Divorce Lessons from the Real Housewives Franchise
Leave Ashley Darby alone about her divorce!
When you are going through a divorce, everyone has an opinion and most of the time their advice is WRONG (yes, even Gizelle Bryant).
Don’t take your friends advice as gospel… talk to your attorney AND a mortgage specialist.
Dealing with real property issues can be tricky especially if you have been a stay at home parent. Even if a Spouse has been working, sometimes they don’t have the pay history or sufficient credit to get a mortgage loan. Plus, attorneys don’t always have the best solution to make sure they are structuring a settlement to qualify the Spouse to get a loan.
Mortgage underwriting has changed a bunch since COVID.
So, if you are going through a divorce, you should not only work with your attorney but a mortgage specialist as well. There are certain time requirements that a person must be receiving maintenance before it will meet the standard. Just having a pile of cash is not enough.
I think Gizelle Bryant was coming from a good place. After all, when one Spouse is the money maker, they tend to exert their power over the other in ways that are not fair or beneficial. The conversations with Ashley Darby sound like she is naive and unprotected and just doing what Michael Darby suggested. So what should have been asked is… “Did you talk to an attorney about that strategy? Are you represented?” or even asking if they talked to a mortgage specialist to find out that was the way they needed to do it. If Ashely had received advice and you are criticizing her actions, then you are taking away the empowerment she is feeling in the divorce.
Another interesting thing about Ashley’s generation is that they do want to work things out and maintain a very integrated relationship even though the romantic part is gone. Everyone’s kids deserve to have parents who are comfortable with each other and working together.
It is also pretty obvious that that this couple never had any balance of power in their relationship and it appears that this is continuing in the divorce negotiations. So I do understand that Ashley’s friends are concerned about her decisions. They could be 100% right!
BUT… I don’t think that criticizing anyone for this type of Peaceful Parenting is fair at all. The Parenting side might be where Ashley has more power and it makes her feel good to have a bigger say in what happens in that arena. The problem is that she might then make unreasonable concessions on the assets side of the divorce.
You need to have some balance on BOTH sides- parenting and assets.
What I see in my legal practice all the time is that one Spouse does not see that the way their partner is treating them is not the same anymore. The kind person they were married to who always had their back is not who they are negotiating with going forward. If you find yourself negotiating to be nice and just to keep the peace, then you are going to regret the decisions you make and resent the person later on down the line. Resentment will implode the peaceful environment you are trying to create.
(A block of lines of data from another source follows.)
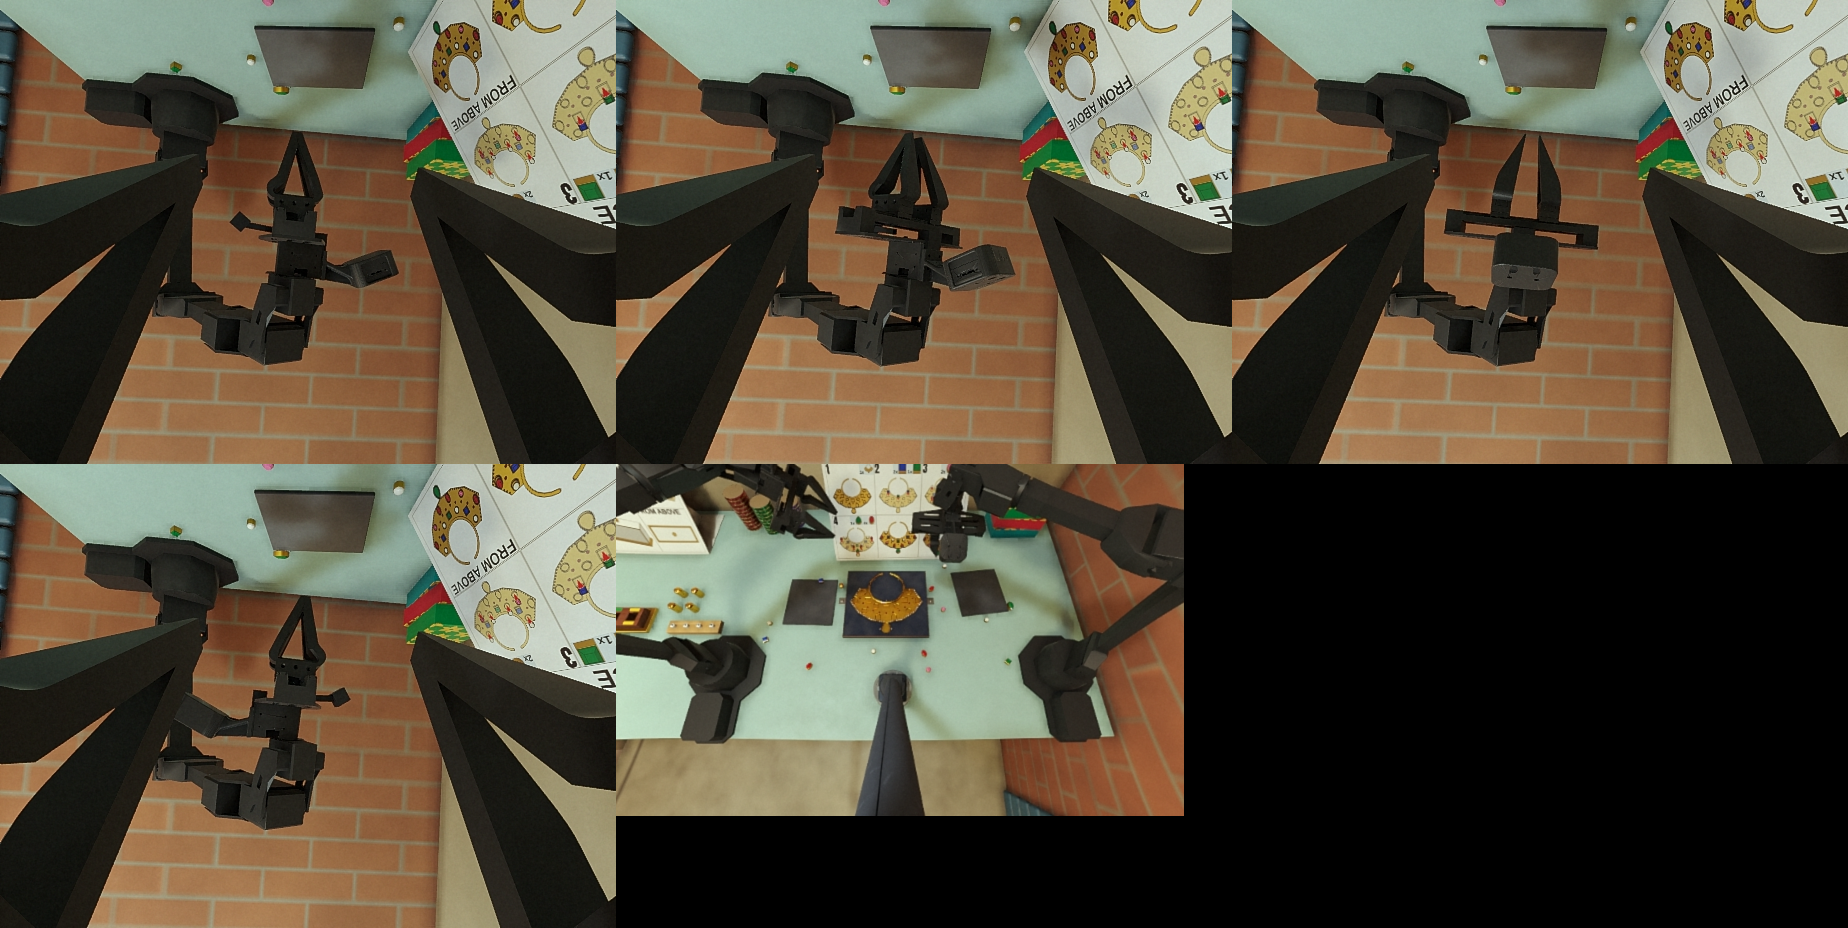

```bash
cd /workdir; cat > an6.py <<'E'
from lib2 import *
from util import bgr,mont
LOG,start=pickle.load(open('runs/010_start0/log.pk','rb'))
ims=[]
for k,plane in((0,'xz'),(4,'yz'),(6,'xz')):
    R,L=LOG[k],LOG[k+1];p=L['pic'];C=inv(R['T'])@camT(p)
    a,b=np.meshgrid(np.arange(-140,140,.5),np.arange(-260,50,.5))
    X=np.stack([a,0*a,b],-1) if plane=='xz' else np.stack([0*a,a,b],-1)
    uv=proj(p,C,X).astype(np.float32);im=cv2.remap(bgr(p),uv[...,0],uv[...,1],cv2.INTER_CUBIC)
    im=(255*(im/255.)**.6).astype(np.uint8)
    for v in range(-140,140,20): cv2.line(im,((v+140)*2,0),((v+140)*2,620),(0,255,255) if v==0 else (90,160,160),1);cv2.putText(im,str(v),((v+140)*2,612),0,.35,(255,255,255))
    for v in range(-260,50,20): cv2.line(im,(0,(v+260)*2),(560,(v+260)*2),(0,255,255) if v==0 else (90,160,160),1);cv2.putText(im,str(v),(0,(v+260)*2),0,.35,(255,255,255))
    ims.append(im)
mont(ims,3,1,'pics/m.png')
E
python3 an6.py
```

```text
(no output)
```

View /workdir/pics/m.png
What else causes a person to offer more than they should? Guilt.
When someone files for divorce, often they may feel a bit of guilt even if they are justified. The guilt could be directed at their children and they don’t want them to pay the price for the parents not being able to make the marriage work. It could be directed at the Spouse due to their own bad behavior. Sometimes the best settlement you can get is at the beginning of the negotiations. When a Spouse feels like it is their idea, they are often more generous. Once they feel you are fighting them, they back off and start focusing on what is fair to them and not what is fair to everyone.
Watch out at mediation.
Another thing I see at mediation is that one Party tends to cave to the whims of the other. So while mediation is a good way to find your own solutions, if there is a major imbalance of power in the relationship, go to mediation with your attorney. The reason you hire an attorney is so you can let them be the bad guy and take the pressure off your future relationship with your Co-Parent. Believe me- I tell my clients all the time to let me be the bad guy and then you can sit back and say “I was only doing what my attorney told me to do”.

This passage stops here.